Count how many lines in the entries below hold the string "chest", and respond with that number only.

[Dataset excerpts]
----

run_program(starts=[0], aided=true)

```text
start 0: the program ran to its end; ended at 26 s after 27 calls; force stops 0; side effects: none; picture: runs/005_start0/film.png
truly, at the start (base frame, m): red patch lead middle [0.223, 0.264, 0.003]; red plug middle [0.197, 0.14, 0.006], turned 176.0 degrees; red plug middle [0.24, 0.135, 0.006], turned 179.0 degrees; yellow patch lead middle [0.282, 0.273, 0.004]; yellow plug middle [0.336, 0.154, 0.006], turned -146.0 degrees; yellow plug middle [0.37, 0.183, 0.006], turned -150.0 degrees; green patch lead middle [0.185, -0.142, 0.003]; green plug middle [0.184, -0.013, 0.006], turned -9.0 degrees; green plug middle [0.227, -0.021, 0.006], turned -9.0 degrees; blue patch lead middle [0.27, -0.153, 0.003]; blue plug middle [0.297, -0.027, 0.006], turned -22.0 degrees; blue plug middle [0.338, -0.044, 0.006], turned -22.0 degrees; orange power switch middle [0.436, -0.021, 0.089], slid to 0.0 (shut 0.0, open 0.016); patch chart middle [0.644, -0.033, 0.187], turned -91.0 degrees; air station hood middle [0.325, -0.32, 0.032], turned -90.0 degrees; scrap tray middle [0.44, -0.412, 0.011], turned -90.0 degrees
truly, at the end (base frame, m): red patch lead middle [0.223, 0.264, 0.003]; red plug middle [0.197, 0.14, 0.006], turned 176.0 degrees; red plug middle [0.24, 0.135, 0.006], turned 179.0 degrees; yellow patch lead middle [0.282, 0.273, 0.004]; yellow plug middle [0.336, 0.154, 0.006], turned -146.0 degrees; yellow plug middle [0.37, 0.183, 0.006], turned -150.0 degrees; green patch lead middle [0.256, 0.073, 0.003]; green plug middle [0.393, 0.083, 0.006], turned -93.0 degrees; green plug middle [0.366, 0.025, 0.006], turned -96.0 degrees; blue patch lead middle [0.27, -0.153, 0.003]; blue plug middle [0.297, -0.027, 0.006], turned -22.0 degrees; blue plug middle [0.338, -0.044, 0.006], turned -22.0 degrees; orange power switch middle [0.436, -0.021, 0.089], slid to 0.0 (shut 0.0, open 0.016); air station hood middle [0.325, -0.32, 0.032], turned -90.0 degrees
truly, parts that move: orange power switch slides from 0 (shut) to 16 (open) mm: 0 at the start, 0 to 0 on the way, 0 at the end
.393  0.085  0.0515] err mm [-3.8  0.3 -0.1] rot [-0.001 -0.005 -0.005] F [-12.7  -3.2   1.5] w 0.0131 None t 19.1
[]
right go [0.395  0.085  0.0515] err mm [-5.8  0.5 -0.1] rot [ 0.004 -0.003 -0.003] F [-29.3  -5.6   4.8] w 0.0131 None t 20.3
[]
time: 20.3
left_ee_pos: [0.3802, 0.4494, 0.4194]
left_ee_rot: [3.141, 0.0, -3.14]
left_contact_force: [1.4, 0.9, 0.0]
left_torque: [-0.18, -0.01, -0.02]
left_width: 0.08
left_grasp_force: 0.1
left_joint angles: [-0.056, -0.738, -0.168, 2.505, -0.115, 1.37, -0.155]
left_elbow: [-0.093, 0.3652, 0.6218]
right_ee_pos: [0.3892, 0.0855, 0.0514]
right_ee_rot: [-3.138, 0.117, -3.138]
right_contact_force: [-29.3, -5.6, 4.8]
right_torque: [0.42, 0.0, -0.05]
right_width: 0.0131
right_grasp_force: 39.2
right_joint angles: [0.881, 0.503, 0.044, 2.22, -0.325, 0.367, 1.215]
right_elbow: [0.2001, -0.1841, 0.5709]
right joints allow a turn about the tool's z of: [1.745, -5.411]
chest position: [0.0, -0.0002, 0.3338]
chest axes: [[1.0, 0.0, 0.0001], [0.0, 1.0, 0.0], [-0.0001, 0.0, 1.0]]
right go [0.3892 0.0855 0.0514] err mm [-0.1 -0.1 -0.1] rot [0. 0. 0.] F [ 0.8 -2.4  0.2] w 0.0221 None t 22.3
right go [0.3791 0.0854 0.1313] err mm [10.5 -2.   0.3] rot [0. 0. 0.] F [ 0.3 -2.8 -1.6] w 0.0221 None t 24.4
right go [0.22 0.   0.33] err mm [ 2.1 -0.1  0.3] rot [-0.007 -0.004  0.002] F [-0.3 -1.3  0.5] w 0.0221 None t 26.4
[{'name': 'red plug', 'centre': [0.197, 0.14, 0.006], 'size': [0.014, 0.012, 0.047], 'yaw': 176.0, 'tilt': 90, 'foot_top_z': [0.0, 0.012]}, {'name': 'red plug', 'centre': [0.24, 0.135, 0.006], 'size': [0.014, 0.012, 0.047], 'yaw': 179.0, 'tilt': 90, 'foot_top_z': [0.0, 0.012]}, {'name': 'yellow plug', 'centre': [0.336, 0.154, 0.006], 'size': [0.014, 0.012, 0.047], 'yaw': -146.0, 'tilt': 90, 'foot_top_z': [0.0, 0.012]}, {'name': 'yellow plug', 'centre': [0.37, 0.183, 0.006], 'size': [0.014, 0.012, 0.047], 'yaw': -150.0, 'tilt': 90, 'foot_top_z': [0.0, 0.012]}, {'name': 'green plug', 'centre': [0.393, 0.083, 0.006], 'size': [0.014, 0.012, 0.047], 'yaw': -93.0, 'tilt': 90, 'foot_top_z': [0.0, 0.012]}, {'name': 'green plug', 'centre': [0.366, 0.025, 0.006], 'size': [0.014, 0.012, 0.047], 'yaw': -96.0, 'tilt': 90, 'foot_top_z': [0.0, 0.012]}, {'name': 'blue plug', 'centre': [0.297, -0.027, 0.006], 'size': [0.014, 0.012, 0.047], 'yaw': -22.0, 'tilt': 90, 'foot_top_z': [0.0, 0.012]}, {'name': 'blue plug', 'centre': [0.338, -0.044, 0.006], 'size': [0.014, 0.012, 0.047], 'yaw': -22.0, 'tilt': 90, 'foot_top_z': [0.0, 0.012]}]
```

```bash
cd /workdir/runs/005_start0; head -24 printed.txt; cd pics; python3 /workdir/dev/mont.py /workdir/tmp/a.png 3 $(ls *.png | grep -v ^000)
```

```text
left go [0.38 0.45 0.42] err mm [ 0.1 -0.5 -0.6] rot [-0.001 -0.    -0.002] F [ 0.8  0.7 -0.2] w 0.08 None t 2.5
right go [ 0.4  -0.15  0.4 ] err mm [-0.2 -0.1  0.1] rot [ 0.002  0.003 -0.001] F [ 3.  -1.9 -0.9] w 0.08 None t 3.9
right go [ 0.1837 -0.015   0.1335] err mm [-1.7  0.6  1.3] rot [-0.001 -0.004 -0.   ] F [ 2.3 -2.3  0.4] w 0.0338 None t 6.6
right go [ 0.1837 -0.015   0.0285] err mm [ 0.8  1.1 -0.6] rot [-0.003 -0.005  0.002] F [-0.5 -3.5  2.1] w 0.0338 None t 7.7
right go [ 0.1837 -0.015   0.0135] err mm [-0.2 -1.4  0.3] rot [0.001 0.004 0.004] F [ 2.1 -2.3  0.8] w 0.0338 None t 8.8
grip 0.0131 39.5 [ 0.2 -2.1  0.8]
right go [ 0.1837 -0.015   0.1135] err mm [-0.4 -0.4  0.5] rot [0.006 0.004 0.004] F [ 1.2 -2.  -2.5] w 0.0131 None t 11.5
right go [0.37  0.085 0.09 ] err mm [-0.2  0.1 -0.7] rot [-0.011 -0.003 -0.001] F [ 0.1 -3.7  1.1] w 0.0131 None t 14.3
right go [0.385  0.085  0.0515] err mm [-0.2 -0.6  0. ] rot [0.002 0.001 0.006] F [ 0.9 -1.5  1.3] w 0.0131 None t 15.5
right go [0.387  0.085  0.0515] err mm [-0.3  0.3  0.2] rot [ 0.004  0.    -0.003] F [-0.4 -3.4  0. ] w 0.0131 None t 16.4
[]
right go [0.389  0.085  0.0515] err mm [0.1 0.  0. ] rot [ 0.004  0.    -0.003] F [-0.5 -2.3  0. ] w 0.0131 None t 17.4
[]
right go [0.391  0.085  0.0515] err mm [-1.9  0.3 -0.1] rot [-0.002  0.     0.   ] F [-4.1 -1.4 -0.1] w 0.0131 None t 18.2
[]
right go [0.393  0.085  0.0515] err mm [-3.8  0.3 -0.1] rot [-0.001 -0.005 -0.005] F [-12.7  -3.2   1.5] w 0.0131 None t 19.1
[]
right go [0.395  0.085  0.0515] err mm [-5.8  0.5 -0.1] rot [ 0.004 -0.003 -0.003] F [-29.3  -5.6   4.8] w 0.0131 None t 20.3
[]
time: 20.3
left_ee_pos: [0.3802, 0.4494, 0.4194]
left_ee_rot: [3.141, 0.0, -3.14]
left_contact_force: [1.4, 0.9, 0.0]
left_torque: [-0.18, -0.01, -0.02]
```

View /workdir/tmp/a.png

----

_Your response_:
2